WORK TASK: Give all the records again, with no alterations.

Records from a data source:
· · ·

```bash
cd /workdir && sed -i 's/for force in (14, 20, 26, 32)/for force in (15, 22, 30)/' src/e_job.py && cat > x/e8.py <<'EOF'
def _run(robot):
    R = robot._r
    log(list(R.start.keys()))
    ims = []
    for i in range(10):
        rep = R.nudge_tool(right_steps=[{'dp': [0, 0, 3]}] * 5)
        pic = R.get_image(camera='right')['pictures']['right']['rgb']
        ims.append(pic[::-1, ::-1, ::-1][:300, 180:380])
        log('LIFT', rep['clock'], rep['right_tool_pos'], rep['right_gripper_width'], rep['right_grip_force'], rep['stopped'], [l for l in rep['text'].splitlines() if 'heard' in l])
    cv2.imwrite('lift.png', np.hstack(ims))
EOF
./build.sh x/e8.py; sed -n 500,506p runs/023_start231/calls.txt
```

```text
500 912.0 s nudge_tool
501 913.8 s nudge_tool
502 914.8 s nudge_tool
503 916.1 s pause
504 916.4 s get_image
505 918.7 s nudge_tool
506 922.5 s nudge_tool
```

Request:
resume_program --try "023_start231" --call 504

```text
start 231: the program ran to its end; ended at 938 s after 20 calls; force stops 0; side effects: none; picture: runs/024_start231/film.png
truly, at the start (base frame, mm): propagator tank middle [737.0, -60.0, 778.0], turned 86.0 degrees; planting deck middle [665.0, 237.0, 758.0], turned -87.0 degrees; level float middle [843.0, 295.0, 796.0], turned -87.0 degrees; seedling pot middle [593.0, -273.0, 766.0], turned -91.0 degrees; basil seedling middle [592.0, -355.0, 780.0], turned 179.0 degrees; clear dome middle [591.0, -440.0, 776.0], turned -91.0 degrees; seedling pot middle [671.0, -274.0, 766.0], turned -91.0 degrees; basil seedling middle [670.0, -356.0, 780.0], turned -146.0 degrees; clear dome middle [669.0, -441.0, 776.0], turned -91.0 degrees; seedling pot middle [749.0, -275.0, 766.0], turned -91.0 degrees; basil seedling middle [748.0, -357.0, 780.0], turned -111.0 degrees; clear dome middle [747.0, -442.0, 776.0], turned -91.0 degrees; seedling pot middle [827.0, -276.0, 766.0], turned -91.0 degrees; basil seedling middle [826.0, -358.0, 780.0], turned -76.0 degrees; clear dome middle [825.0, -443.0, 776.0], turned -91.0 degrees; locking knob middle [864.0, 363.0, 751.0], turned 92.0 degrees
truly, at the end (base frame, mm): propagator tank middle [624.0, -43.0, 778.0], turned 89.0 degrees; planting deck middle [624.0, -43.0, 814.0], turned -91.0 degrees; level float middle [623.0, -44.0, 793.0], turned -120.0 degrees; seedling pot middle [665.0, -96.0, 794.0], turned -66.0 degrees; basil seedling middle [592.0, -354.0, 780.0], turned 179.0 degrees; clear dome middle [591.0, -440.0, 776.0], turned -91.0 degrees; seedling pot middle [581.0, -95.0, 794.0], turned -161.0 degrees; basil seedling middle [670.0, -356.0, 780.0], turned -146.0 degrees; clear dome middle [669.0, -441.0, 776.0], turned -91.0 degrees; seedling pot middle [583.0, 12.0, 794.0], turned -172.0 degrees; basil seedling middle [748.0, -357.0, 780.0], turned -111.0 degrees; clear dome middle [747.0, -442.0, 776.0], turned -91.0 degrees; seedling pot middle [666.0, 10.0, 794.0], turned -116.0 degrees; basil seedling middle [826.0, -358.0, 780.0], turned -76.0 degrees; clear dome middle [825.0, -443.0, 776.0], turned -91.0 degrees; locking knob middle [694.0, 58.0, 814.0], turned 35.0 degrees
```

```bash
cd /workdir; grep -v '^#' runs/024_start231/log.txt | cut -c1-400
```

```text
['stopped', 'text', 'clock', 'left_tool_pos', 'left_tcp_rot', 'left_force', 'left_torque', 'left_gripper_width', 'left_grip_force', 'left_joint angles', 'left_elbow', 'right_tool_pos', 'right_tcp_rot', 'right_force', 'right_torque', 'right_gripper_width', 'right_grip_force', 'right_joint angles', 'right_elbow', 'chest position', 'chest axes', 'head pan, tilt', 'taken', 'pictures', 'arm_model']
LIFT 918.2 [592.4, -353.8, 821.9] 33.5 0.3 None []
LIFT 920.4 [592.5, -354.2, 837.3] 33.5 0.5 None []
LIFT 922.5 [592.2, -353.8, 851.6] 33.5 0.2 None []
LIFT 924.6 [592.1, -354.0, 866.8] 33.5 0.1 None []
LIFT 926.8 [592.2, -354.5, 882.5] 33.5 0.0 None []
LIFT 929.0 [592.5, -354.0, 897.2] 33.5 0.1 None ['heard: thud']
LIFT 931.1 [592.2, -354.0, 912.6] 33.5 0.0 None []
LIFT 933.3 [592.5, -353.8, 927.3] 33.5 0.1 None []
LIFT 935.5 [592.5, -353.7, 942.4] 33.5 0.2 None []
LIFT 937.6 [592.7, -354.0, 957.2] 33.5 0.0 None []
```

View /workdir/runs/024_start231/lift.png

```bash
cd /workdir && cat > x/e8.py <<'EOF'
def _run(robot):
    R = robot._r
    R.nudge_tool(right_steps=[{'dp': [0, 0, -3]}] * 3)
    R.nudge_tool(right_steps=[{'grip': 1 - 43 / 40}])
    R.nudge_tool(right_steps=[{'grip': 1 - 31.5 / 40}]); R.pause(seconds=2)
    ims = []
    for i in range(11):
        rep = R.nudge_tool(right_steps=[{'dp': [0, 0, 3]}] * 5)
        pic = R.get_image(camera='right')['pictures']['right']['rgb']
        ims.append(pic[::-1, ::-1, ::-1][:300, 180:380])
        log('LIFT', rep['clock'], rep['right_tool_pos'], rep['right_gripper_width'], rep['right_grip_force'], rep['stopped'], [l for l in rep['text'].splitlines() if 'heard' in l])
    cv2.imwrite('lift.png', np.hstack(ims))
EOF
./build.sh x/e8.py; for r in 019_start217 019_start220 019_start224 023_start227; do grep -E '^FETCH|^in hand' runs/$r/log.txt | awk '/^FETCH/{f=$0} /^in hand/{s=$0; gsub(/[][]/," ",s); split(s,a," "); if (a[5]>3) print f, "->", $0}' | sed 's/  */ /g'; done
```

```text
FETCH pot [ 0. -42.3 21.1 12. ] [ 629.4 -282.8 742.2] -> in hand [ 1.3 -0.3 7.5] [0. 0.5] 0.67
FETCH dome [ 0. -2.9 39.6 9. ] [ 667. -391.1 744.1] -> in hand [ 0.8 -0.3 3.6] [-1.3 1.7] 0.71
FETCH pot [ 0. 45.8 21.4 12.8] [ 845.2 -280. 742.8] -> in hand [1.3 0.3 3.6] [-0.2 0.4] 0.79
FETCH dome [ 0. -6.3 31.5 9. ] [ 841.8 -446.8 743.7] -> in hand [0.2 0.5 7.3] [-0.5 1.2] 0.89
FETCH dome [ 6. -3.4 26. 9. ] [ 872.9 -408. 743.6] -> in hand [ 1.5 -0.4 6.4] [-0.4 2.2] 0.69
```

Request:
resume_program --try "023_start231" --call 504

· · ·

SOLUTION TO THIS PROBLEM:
```bash
cd /workdir && sed -i 's/for force in (14, 20, 26, 32)/for force in (15, 22, 30)/' src/e_job.py && cat > x/e8.py <<'EOF'
def _run(robot):
    R = robot._r
    log(list(R.start.keys()))
    ims = []
    for i in range(10):
        rep = R.nudge_tool(right_steps=[{'dp': [0, 0, 3]}] * 5)
        pic = R.get_image(camera='right')['pictures']['right']['rgb']
        ims.append(pic[::-1, ::-1, ::-1][:300, 180:380])
        log('LIFT', rep['clock'], rep['right_tool_pos'], rep['right_gripper_width'], rep['right_grip_force'], rep['stopped'], [l for l in rep['text'].splitlines() if 'heard' in l])
    cv2.imwrite('lift.png', np.hstack(ims))
EOF
./build.sh x/e8.py; sed -n 500,506p runs/023_start231/calls.txt
```

```text
500 912.0 s nudge_tool
501 913.8 s nudge_tool
502 914.8 s nudge_tool
503 916.1 s pause
504 916.4 s get_image
505 918.7 s nudge_tool
506 922.5 s nudge_tool
```

Request:
resume_program --try "023_start231" --call 504

```text
start 231: the program ran to its end; ended at 938 s after 20 calls; force stops 0; side effects: none; picture: runs/024_start231/film.png
truly, at the start (base frame, mm): propagator tank middle [737.0, -60.0, 778.0], turned 86.0 degrees; planting deck middle [665.0, 237.0, 758.0], turned -87.0 degrees; level float middle [843.0, 295.0, 796.0], turned -87.0 degrees; seedling pot middle [593.0, -273.0, 766.0], turned -91.0 degrees; basil seedling middle [592.0, -355.0, 780.0], turned 179.0 degrees; clear dome middle [591.0, -440.0, 776.0], turned -91.0 degrees; seedling pot middle [671.0, -274.0, 766.0], turned -91.0 degrees; basil seedling middle [670.0, -356.0, 780.0], turned -146.0 degrees; clear dome middle [669.0, -441.0, 776.0], turned -91.0 degrees; seedling pot middle [749.0, -275.0, 766.0], turned -91.0 degrees; basil seedling middle [748.0, -357.0, 780.0], turned -111.0 degrees; clear dome middle [747.0, -442.0, 776.0], turned -91.0 degrees; seedling pot middle [827.0, -276.0, 766.0], turned -91.0 degrees; basil seedling middle [826.0, -358.0, 780.0], turned -76.0 degrees; clear dome middle [825.0, -443.0, 776.0], turned -91.0 degrees; locking knob middle [864.0, 363.0, 751.0], turned 92.0 degrees
truly, at the end (base frame, mm): propagator tank middle [624.0, -43.0, 778.0], turned 89.0 degrees; planting deck middle [624.0, -43.0, 814.0], turned -91.0 degrees; level float middle [623.0, -44.0, 793.0], turned -120.0 degrees; seedling pot middle [665.0, -96.0, 794.0], turned -66.0 degrees; basil seedling middle [592.0, -354.0, 780.0], turned 179.0 degrees; clear dome middle [591.0, -440.0, 776.0], turned -91.0 degrees; seedling pot middle [581.0, -95.0, 794.0], turned -161.0 degrees; basil seedling middle [670.0, -356.0, 780.0], turned -146.0 degrees; clear dome middle [669.0, -441.0, 776.0], turned -91.0 degrees; seedling pot middle [583.0, 12.0, 794.0], turned -172.0 degrees; basil seedling middle [748.0, -357.0, 780.0], turned -111.0 degrees; clear dome middle [747.0, -442.0, 776.0], turned -91.0 degrees; seedling pot middle [666.0, 10.0, 794.0], turned -116.0 degrees; basil seedling middle [826.0, -358.0, 780.0], turned -76.0 degrees; clear dome middle [825.0, -443.0, 776.0], turned -91.0 degrees; locking knob middle [694.0, 58.0, 814.0], turned 35.0 degrees
```

```bash
cd /workdir; grep -v '^#' runs/024_start231/log.txt | cut -c1-400
```

```text
['stopped', 'text', 'clock', 'left_tool_pos', 'left_tcp_rot', 'left_force', 'left_torque', 'left_gripper_width', 'left_grip_force', 'left_joint angles', 'left_elbow', 'right_tool_pos', 'right_tcp_rot', 'right_force', 'right_torque', 'right_gripper_width', 'right_grip_force', 'right_joint angles', 'right_elbow', 'chest position', 'chest axes', 'head pan, tilt', 'taken', 'pictures', 'arm_model']
LIFT 918.2 [592.4, -353.8, 821.9] 33.5 0.3 None []
LIFT 920.4 [592.5, -354.2, 837.3] 33.5 0.5 None []
LIFT 922.5 [592.2, -353.8, 851.6] 33.5 0.2 None []
LIFT 924.6 [592.1, -354.0, 866.8] 33.5 0.1 None []
LIFT 926.8 [592.2, -354.5, 882.5] 33.5 0.0 None []
LIFT 929.0 [592.5, -354.0, 897.2] 33.5 0.1 None ['heard: thud']
LIFT 931.1 [592.2, -354.0, 912.6] 33.5 0.0 None []
LIFT 933.3 [592.5, -353.8, 927.3] 33.5 0.1 None []
LIFT 935.5 [592.5, -353.7, 942.4] 33.5 0.2 None []
LIFT 937.6 [592.7, -354.0, 957.2] 33.5 0.0 None []
```

View /workdir/runs/024_start231/lift.png

```bash
cd /workdir && cat > x/e8.py <<'EOF'
def _run(robot):
    R = robot._r
    R.nudge_tool(right_steps=[{'dp': [0, 0, -3]}] * 3)
    R.nudge_tool(right_steps=[{'grip': 1 - 43 / 40}])
    R.nudge_tool(right_steps=[{'grip': 1 - 31.5 / 40}]); R.pause(seconds=2)
    ims = []
    for i in range(11):
        rep = R.nudge_tool(right_steps=[{'dp': [0, 0, 3]}] * 5)
        pic = R.get_image(camera='right')['pictures']['right']['rgb']
        ims.append(pic[::-1, ::-1, ::-1][:300, 180:380])
        log('LIFT', rep['clock'], rep['right_tool_pos'], rep['right_gripper_width'], rep['right_grip_force'], rep['stopped'], [l for l in rep['text'].splitlines() if 'heard' in l])
    cv2.imwrite('lift.png', np.hstack(ims))
EOF
./build.sh x/e8.py; for r in 019_start217 019_start220 019_start224 023_start227; do grep -E '^FETCH|^in hand' runs/$r/log.txt | awk '/^FETCH/{f=$0} /^in hand/{s=$0; gsub(/[][]/," ",s); split(s,a," "); if (a[5]>3) print f, "->", $0}' | sed 's/  */ /g'; done
```

```text
FETCH pot [ 0. -42.3 21.1 12. ] [ 629.4 -282.8 742.2] -> in hand [ 1.3 -0.3 7.5] [0. 0.5] 0.67
FETCH dome [ 0. -2.9 39.6 9. ] [ 667. -391.1 744.1] -> in hand [ 0.8 -0.3 3.6] [-1.3 1.7] 0.71
FETCH pot [ 0. 45.8 21.4 12.8] [ 845.2 -280. 742.8] -> in hand [1.3 0.3 3.6] [-0.2 0.4] 0.79
FETCH dome [ 0. -6.3 31.5 9. ] [ 841.8 -446.8 743.7] -> in hand [0.2 0.5 7.3] [-0.5 1.2] 0.89
FETCH dome [ 6. -3.4 26. 9. ] [ 872.9 -408. 743.6] -> in hand [ 1.5 -0.4 6.4] [-0.4 2.2] 0.69
```

Request:
resume_program --try "023_start231" --call 504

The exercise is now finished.